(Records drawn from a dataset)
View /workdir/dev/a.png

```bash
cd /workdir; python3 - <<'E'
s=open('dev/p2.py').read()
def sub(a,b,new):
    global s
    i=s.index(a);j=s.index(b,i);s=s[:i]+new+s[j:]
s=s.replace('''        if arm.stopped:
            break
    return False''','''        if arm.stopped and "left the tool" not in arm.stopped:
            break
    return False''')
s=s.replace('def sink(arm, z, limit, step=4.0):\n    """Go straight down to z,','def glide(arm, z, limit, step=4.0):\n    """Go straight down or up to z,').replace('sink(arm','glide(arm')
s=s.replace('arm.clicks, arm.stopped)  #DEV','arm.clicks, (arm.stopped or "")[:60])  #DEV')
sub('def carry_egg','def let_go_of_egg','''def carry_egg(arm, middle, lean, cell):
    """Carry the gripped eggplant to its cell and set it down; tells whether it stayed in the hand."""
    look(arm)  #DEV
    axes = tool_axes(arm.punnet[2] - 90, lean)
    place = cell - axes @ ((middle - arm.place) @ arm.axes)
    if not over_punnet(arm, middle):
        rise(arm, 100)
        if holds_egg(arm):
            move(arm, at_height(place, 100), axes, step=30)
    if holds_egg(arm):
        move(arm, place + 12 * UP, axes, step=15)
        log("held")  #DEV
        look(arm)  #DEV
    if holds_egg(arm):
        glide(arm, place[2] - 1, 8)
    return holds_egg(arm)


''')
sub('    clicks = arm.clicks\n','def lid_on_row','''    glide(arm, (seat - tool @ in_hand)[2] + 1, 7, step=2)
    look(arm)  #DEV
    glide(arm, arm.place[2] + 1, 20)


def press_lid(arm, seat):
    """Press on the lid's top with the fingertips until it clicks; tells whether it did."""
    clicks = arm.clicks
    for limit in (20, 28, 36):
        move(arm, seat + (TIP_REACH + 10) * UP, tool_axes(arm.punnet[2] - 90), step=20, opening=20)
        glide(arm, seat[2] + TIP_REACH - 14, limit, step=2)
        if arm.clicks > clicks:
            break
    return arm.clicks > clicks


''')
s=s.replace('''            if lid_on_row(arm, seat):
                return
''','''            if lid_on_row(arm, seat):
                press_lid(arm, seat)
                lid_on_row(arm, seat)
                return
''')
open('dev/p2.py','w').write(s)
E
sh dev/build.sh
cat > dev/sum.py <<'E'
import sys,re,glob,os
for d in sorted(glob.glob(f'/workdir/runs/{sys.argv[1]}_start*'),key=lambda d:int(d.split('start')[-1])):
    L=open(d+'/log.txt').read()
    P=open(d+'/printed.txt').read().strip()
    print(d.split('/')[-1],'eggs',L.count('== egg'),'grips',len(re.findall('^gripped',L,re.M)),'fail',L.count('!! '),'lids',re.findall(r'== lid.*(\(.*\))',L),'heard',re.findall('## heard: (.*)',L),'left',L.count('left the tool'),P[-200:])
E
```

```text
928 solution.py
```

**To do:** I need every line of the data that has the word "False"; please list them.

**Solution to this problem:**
    return False''','''        if arm.stopped and "left the tool" not in arm.stopped:
    return False''')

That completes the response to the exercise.